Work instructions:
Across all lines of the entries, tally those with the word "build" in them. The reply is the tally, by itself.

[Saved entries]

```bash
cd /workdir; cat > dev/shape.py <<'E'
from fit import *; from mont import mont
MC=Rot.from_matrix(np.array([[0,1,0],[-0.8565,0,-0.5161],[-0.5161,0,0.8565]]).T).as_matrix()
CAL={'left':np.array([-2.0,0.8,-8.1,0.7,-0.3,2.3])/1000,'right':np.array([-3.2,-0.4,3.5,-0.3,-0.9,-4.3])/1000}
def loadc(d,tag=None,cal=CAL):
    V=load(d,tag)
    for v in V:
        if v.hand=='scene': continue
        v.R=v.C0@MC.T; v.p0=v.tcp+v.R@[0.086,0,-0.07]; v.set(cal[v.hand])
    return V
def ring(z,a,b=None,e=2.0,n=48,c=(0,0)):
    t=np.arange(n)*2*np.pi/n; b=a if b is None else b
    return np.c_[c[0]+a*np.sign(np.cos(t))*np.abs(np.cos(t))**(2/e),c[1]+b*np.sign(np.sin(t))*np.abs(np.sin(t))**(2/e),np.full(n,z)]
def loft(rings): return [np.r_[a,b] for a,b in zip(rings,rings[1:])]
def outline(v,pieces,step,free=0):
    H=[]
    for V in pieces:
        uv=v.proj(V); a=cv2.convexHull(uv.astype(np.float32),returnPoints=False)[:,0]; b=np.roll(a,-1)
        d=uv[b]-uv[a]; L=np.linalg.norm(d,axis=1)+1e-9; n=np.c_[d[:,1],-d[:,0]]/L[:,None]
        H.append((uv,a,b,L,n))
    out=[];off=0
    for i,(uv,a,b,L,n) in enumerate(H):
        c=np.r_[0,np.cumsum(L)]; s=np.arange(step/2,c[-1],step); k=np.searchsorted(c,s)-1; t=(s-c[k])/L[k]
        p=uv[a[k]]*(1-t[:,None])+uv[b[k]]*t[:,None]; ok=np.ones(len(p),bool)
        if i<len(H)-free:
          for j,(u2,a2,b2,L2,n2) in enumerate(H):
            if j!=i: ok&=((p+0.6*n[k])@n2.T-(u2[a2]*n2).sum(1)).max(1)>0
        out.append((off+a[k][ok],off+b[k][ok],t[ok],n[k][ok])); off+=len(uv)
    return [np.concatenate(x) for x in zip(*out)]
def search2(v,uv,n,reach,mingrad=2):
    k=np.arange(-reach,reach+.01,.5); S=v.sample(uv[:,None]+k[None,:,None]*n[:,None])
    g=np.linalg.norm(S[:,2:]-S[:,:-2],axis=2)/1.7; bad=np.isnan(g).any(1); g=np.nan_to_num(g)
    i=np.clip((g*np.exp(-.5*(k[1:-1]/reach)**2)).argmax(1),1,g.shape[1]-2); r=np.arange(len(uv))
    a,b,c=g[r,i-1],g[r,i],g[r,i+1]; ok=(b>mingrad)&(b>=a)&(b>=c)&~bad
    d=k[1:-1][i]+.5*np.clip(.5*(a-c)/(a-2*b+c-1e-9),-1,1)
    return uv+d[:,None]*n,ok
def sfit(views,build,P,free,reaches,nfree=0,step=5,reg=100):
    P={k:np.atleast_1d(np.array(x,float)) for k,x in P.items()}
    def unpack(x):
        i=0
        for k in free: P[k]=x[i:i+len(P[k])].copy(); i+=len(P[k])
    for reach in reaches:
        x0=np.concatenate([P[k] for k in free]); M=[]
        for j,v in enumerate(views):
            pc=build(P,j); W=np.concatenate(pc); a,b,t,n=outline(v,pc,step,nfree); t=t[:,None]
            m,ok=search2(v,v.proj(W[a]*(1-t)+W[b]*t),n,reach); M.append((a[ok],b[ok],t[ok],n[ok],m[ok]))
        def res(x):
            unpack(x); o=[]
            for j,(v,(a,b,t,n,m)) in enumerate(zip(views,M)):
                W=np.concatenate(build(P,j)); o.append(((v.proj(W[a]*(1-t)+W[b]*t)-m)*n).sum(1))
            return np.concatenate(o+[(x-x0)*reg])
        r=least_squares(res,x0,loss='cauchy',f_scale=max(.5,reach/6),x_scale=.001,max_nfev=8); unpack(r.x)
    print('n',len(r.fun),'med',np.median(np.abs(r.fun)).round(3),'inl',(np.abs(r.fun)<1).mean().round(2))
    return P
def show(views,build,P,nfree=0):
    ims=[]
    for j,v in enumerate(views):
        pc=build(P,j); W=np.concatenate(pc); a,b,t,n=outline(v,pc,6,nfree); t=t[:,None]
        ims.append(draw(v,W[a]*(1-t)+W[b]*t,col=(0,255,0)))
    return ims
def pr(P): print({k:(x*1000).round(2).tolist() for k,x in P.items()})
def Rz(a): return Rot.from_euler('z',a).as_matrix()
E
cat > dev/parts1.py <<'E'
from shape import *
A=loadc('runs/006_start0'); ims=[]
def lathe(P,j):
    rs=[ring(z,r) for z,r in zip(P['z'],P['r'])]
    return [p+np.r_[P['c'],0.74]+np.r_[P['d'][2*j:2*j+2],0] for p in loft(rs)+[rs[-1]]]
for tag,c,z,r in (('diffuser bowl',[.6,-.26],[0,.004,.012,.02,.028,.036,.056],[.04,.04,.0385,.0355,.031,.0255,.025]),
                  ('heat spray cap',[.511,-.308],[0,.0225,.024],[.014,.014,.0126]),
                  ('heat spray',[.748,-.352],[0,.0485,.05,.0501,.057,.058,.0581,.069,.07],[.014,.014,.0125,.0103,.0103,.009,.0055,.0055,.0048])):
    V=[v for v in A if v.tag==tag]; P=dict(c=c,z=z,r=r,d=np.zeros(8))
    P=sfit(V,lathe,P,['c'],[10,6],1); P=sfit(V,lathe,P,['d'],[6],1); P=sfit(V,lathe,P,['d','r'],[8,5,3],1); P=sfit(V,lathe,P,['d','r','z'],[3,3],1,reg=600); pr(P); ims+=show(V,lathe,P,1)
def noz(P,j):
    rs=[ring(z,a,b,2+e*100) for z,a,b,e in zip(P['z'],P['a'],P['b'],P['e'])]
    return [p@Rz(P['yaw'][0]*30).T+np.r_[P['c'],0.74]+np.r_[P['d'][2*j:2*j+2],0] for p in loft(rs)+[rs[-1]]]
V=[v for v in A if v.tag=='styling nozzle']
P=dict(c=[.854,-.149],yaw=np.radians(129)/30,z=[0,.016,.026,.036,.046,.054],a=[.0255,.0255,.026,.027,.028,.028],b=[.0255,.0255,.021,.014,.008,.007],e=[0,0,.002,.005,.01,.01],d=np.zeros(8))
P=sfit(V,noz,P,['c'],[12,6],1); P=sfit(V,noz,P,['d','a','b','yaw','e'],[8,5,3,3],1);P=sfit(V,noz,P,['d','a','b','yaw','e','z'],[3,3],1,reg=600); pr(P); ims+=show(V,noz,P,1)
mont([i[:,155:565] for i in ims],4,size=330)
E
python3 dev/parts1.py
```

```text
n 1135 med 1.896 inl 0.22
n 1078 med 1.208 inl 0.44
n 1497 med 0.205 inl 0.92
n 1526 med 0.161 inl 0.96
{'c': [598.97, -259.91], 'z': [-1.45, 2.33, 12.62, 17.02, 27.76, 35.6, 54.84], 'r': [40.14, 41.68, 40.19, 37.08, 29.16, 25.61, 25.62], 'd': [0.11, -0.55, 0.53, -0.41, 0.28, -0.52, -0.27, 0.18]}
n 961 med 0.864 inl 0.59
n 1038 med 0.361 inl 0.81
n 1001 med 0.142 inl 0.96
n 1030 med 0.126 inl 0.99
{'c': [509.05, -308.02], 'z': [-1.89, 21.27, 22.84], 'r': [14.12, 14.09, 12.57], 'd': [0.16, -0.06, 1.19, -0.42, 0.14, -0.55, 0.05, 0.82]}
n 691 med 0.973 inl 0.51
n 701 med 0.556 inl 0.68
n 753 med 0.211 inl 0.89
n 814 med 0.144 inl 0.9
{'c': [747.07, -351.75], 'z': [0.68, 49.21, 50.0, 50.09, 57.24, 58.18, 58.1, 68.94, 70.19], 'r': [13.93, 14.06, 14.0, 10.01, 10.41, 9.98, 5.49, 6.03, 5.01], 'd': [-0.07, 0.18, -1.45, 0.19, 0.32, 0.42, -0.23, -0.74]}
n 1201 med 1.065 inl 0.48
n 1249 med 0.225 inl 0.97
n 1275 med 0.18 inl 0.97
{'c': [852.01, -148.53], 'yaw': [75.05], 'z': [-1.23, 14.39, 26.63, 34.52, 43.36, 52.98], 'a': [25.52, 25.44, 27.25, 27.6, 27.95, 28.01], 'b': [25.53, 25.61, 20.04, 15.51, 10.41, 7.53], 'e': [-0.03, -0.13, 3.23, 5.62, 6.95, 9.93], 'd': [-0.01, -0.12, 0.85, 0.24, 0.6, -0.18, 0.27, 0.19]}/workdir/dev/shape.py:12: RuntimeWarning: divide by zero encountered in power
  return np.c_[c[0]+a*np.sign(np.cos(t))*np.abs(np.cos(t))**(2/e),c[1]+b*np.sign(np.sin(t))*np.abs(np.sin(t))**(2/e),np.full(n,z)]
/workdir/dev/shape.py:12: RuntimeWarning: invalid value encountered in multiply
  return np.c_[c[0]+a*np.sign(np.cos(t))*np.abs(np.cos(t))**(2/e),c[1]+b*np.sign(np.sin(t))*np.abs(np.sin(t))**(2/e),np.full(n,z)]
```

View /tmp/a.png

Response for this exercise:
5